Intersection point of parametric lines in $\mathbb{R}^3$

analytic geometrygeometrylinear algebra

I have the following two parametric equations of lines:

$$\begin{cases} x = -t + 1 \\ y = t + 3 \\ z = -6t \end{cases} \quad \land \quad \begin{cases} x = 2s + 4 \\ y = -s \\ z = 2s + 1 \end{cases}$$

I want to examinate their mutual position, that is, I want to find out if they intersect.

$$\begin{cases} -t + 1 = 2s + 4 \\ t + 3 = -s \\ -6t = 2s + 1 \end{cases}$$

$$\begin{cases} -t + 1 = 2s + 4 \\ -t – 3 = s \\ -6t = 2(-t-3) + 1 \Rightarrow -6t = -2t – 5 \Longrightarrow t = \frac{5}{4}\end{cases}$$

$$-\frac{5}{4} – 3 = s \Longrightarrow s = – \frac{17}{4}$$

So they intersect for $t = \frac{5}{4} \lor s=-\frac{17}{4}$.

Plugging $t$ into first equation:

$$\begin{cases} x = -\frac{5}{4} + 1 \\ y = \frac{5}{4} + 3 \\ z = -6 * \frac{5}{4} \end{cases}$$

Point $P(-\frac{1}{4}, \frac{17}{4}, -\frac{15}{2})$ is the intersection point.

Thing is, I don't think that's true.
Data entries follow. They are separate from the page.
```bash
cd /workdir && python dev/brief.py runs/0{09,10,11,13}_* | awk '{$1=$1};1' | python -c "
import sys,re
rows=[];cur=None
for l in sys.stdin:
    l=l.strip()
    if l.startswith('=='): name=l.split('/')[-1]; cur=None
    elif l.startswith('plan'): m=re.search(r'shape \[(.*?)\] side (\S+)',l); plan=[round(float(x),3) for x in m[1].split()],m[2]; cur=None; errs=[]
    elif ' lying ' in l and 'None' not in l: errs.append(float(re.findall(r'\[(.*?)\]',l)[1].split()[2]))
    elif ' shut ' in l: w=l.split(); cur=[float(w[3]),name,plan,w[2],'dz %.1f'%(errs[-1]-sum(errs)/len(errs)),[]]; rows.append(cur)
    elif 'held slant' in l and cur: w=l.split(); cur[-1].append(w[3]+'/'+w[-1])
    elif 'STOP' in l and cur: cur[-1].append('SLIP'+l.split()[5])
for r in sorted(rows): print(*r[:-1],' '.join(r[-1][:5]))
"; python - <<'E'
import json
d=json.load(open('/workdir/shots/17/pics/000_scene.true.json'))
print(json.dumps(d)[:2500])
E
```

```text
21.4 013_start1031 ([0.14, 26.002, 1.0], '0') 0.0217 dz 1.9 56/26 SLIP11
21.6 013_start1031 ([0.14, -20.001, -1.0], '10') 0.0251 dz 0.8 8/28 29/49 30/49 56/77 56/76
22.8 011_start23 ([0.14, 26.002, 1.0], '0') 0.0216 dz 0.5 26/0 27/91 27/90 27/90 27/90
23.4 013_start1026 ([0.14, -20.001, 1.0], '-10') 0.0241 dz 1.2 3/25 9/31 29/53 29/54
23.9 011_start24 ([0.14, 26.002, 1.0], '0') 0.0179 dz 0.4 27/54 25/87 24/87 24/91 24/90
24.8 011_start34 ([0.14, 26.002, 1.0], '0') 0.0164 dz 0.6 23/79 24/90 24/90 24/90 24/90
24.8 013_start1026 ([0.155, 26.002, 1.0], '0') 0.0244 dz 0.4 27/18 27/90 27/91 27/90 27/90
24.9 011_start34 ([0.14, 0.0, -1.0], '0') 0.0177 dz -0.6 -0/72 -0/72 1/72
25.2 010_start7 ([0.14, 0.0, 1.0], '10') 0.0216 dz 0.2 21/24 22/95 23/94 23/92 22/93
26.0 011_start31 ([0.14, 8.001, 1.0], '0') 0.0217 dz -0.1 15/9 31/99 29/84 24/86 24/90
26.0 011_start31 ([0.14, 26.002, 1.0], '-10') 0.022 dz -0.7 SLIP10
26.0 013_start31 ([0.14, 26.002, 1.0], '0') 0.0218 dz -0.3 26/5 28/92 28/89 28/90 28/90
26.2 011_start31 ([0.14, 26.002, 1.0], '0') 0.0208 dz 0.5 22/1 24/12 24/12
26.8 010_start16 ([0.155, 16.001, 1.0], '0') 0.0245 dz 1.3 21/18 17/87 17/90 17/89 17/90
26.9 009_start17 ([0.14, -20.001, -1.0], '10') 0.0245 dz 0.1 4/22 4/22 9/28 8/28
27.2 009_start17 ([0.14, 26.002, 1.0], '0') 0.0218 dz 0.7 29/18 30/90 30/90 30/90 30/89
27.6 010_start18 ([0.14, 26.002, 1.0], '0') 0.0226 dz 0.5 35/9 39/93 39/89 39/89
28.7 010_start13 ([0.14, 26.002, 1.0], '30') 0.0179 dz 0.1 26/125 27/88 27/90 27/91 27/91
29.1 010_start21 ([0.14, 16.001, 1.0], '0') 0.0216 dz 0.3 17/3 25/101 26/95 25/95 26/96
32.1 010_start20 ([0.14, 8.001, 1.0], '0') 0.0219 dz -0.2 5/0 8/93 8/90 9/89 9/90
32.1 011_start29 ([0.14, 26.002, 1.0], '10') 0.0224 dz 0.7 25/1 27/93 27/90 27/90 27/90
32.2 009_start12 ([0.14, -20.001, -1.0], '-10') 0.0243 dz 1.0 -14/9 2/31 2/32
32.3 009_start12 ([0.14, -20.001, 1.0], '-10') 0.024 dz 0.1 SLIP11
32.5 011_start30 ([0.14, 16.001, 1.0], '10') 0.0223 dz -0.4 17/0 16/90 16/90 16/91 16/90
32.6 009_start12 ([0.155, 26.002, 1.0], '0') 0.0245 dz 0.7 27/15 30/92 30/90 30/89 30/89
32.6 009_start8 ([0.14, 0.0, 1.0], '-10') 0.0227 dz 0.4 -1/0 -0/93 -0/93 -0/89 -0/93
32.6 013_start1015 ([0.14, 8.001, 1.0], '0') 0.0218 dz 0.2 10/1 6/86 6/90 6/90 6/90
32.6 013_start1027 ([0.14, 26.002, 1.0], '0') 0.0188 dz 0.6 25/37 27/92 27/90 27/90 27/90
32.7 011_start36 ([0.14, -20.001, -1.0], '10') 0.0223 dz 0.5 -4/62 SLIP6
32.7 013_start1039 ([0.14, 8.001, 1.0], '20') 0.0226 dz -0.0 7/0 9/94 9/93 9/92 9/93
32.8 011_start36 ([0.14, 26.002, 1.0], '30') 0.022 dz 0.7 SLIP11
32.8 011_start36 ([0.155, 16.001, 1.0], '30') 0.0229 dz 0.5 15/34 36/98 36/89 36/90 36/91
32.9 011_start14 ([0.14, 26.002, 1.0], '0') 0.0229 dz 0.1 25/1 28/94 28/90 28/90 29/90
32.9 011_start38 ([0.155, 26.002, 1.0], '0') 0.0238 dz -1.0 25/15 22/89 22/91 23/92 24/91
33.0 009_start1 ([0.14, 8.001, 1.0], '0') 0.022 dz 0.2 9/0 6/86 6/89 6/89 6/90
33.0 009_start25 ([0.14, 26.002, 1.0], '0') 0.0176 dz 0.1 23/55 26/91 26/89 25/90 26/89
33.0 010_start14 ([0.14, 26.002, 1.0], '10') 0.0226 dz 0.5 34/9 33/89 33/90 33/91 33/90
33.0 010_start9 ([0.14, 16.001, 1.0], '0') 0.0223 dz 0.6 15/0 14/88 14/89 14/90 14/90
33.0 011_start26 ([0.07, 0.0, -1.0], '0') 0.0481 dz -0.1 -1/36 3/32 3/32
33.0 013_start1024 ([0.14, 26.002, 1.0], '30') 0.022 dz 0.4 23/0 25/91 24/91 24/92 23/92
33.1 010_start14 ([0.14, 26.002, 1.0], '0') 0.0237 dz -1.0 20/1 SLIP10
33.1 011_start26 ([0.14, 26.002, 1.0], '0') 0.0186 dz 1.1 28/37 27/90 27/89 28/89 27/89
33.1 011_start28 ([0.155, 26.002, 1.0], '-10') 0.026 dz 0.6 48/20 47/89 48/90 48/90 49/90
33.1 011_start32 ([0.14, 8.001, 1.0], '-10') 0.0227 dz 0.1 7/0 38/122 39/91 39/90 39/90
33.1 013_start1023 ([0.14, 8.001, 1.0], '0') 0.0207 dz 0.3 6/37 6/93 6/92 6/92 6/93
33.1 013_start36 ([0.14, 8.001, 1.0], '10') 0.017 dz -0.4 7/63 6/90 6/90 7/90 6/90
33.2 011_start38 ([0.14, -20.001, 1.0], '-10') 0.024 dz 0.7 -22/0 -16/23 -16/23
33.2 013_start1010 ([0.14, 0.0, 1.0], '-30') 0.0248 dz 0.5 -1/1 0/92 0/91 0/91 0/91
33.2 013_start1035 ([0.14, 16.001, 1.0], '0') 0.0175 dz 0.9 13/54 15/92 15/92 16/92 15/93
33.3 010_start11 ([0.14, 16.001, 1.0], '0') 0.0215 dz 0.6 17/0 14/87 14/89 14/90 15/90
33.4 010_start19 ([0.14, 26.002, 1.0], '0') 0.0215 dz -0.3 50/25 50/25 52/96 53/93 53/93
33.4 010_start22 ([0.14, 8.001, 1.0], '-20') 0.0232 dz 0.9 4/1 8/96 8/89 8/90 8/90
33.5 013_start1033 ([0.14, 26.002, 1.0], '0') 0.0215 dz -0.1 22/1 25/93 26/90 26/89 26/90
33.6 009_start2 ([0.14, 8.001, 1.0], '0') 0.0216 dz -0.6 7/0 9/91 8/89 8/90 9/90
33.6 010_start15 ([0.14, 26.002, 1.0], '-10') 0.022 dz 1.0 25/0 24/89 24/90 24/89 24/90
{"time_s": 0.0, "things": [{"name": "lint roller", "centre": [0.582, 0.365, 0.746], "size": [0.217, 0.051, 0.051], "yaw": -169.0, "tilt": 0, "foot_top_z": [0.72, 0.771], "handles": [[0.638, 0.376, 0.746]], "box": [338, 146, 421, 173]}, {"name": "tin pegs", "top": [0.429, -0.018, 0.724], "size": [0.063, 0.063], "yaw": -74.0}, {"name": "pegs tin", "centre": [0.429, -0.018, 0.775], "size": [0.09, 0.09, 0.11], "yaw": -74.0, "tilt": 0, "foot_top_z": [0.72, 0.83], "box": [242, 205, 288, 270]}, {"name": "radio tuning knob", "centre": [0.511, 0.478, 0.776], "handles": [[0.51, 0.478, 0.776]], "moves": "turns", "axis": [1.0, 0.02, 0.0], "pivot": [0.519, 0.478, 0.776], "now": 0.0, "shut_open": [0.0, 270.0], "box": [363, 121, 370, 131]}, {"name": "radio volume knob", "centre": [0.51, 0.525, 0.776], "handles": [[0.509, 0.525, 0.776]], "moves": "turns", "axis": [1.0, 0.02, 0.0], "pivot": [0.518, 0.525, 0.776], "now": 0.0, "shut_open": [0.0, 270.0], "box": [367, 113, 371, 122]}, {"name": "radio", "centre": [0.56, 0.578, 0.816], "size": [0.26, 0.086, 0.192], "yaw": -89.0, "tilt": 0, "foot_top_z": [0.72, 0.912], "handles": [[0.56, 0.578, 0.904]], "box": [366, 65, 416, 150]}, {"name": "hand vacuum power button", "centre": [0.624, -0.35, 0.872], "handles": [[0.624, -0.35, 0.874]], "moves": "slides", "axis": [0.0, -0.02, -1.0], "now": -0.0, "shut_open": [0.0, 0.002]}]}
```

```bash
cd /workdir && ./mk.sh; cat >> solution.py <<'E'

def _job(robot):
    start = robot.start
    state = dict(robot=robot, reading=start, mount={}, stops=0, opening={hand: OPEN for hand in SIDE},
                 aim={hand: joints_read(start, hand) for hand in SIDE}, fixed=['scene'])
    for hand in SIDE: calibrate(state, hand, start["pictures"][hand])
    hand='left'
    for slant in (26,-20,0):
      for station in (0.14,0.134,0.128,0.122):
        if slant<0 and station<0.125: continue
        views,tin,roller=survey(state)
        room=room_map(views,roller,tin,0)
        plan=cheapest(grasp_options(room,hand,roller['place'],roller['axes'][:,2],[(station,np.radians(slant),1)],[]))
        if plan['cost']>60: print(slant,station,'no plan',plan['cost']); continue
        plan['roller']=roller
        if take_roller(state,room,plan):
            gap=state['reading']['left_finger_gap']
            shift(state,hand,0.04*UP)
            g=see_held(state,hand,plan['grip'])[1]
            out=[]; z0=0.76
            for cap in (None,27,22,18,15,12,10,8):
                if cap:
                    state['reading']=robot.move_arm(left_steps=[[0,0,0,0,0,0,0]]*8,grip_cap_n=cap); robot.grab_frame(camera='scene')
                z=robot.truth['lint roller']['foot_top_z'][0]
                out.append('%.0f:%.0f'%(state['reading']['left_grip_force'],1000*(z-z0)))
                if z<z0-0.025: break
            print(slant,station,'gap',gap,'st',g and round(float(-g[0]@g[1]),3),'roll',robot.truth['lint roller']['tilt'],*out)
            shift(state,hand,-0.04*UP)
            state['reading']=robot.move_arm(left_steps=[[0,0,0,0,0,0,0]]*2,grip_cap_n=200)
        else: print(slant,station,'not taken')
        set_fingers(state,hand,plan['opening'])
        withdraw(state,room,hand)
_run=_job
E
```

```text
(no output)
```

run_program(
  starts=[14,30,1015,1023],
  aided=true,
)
I sketched those lines in parametric plotter and they look like this:

skew

They look like skew to me. What went wrong?

Best Answer

Adding the first two equations, $4=s+4$ and obviously $s=0$, then $t=-3$. As this doesn't fit with the third, there is no intersection.

You didn't check that your $s,t$ values satisfy all three equations.